La France doit revenir sur les mesures discriminatoires interdisant aux femmes et aux filles qui choisissent de porter le hijab de participer aux sports, et assurer le respect de ses obligations internationales en matière de droits humains, ont déclaré lundi des experts de l’ONU*.
« Les filles et femmes musulmanes qui portent le hijab doivent avoir des droits égaux de participer à la vie culturelle et sportive, et de prendre part à tous les aspects de la société française dont elles font partie », ont affirmé ces experts.
Des mesures discriminatoires
Selon eux, les décisions des fédérations françaises de football et de basketball d’exclure des compétitions les joueuses portant le hijab, y compris au niveau amateur, de même que la décision du gouvernement français d’empêcher les athlètes françaises portant de hijab de représenter le pays lors de jeux olympiques de Paris, sont disproportionnées et discriminatoires, et enfreignent leurs droits de manifester librement leur identité, leur religion ou croyance en privé et en public, et de prendre part à la vie culturelle.
Les experts ont noté que, contrairement à son affirmation du 22 décembre 2023, en réponse à la communication des Rapporteurs spéciaux et aux objectifs énoncés d’inclusion, les autorités françaises n’ont pris aucune mesure pour s’assurer que les interdictions adoptées par les fédérations sportives soient proportionnées et fondées sur les motifs reconnus en droit international pour justifier une limitation des droits humains.
« La neutralité et la laïcité de l’État ne sont pas des motifs légitimes d’imposition de restrictions des droits à la liberté d’expression et à la liberté de religion ou de conviction. Toute limitation à ces libertés doit être proportionnée, nécessaire pour atteindre l’un des objectifs énoncés en droit international (sécurité, ordre et santé publique, droits d’autrui), et justifiée par des faits qui peuvent être démontrés, et non par des présomptions, des hypothèses ou des préjugés ».
« La décision du Conseil d’État dans le cas de la fédération française de football, de même que le projet de loi déposé devant le Sénat en mars 2024, non seulement confirment la mesure discriminatoire dans la pratique du sport, mais semblent sous-tendre que tout port du hijab dans l’espace public – expression légitime d’une identité et d’une croyance – est assimilable à une atteinte à l’ordre public », ont affirmé les experts.
Assurer la protection face à l’intolérance et les fortes stigmatisations
« Dans un contexte d’intolérance et de fortes stigmatisations envers les femmes et filles choisissant de porter le hijab, la France doit prendre toutes les mesures à sa disposition pour les protéger, assurer leurs droits et promouvoir l’égalité et le respect mutuel de la diversité culturelle », ont-ils ajouté.
Ils ont communiqué avec le gouvernement de la France à propos de cette situation, qui a également été soulevée dans le rapport de la Rapporteure spéciale dans le domaine des droits culturels, présentée à l’Assemblée générale.
*Les experts : Alexandra Xanthaki, Rapporteure spéciale dans le domaine des droits culturels ; Nicolas Levrat, Rapporteur spécial sur les questions relatives aux minorités ; Nazila Ghanea, Rapporteure spéciale sur la liberté de religion ou de conviction ; Laura Nyirinkindi (Chair), Claudia Flores (Vice-Chair), Dorothy Estrada Tanck, Ivana Krstić, and Haina Lu, Groupe de travail sur la discrimination à l’égard des femmes et des filles
NOTE : Les experts relèvent de ce qu’on appelle les procédures spéciales du Conseil des droits de l’homme.

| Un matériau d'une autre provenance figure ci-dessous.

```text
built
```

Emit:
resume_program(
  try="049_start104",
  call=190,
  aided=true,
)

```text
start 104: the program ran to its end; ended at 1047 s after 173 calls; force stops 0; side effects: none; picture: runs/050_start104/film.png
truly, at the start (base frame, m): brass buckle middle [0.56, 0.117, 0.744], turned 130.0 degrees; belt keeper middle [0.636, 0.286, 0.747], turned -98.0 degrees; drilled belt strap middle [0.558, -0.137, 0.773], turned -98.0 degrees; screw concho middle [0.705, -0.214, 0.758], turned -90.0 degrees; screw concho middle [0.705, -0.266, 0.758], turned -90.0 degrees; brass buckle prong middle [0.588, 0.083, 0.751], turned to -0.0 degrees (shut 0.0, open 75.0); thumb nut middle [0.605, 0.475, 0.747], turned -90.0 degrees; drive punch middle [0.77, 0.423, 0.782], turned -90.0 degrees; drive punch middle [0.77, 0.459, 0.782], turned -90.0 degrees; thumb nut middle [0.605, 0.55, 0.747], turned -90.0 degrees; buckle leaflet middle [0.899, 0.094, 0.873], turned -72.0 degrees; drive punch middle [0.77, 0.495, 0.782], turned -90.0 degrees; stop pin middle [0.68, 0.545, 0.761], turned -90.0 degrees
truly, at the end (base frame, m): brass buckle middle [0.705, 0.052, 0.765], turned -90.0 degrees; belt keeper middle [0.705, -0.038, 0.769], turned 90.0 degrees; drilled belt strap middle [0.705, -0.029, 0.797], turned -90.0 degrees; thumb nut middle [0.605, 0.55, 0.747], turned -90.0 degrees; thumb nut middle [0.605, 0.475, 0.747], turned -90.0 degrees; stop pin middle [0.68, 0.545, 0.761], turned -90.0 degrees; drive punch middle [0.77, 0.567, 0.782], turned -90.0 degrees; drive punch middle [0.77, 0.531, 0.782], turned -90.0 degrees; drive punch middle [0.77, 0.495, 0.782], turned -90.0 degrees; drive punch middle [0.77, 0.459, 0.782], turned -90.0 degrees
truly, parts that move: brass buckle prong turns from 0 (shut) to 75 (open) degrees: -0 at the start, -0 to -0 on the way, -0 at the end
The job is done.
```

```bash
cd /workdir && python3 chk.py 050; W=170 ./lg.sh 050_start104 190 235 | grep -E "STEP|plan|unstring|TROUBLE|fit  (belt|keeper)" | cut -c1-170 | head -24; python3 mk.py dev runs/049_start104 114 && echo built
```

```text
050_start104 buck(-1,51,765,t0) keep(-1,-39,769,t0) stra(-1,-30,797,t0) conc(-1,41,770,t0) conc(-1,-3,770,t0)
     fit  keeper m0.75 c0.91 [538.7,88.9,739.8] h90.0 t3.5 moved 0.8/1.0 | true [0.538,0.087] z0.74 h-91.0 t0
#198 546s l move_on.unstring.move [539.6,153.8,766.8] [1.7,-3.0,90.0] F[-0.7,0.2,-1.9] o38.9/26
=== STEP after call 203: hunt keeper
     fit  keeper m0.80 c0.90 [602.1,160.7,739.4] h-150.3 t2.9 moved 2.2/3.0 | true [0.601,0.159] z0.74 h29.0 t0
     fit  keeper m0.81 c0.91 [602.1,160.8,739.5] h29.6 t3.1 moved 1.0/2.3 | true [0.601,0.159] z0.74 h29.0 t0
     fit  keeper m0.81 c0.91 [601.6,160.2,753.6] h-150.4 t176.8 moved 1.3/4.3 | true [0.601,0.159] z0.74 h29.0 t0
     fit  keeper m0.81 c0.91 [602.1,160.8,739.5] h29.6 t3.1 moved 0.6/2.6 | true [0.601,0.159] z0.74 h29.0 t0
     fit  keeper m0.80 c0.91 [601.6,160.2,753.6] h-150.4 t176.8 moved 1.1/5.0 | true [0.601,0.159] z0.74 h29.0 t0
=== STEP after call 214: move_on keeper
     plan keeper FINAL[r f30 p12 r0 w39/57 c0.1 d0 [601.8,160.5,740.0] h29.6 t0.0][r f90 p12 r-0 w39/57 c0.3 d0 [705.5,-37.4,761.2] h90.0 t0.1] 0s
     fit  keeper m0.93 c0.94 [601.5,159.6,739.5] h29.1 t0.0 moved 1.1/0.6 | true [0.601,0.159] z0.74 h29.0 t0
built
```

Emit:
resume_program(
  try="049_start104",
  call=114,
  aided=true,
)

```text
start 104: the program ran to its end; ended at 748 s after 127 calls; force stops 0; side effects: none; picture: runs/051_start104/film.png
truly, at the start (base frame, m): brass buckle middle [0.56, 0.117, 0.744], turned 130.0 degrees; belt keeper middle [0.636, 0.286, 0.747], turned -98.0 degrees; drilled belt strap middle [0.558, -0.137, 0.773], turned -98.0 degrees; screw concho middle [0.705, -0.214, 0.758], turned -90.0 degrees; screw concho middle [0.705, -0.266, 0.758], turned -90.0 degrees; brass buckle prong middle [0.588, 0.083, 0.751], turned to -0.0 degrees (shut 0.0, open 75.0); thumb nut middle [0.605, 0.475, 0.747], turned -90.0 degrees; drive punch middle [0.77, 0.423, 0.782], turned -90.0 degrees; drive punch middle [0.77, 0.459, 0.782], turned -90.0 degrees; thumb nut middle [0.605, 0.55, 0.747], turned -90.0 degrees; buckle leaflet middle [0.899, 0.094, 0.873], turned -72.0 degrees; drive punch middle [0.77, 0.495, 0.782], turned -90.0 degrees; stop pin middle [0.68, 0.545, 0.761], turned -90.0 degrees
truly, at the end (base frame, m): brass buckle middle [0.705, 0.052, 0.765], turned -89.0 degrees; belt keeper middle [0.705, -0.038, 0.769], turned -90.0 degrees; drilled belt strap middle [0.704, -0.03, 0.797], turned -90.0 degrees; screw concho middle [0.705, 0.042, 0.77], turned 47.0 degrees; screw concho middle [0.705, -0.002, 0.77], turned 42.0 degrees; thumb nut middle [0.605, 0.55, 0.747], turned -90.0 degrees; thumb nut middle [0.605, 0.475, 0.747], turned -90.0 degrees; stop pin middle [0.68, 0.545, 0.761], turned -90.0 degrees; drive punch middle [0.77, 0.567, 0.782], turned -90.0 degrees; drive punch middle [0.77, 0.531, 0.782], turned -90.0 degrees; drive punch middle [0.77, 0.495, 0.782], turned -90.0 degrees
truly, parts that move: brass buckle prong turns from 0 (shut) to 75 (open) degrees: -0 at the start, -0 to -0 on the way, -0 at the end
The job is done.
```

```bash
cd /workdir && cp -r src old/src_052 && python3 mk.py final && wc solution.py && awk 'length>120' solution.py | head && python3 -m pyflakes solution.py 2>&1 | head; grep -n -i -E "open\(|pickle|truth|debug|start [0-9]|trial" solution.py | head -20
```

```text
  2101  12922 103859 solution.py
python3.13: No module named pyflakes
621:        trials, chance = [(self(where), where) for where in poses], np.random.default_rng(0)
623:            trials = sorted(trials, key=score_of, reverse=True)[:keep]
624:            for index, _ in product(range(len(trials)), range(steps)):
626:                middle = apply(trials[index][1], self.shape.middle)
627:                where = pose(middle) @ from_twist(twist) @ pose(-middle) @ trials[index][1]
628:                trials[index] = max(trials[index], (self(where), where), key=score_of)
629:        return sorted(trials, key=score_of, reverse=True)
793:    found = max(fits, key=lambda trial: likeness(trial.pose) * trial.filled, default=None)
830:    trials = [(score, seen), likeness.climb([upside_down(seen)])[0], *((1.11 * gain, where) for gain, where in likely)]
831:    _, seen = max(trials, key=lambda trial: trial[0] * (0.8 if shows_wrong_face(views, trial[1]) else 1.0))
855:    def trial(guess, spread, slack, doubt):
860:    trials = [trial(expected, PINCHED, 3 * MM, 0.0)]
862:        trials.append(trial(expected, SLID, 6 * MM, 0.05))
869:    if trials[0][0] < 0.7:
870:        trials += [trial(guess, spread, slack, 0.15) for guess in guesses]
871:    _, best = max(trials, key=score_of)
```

Le terme « procédures spéciales », qui désigne le plus grand corps d’experts indépendants au sein du système onusien des droits de l’homme, est généralement attribué aux mécanismes indépendants d’établissement des faits et de supervision mis en place par le Conseil. Les titulaires de mandats au titre de procédures spéciales sont des experts des droits de l’homme indépendants nommés par le Conseil des droits de l’homme afin de traiter de la situation spécifique d’un pays ou de questions thématiques dans toutes les régions du monde. Les experts des procédures spéciales travaillent bénévolement ; ils n’appartiennent pas au personnel de l’ONU et ne perçoivent pas de salaire pour leur travail. Ils sont indépendants de tout gouvernement ou de toute organisation et sont nommés à titre individuel.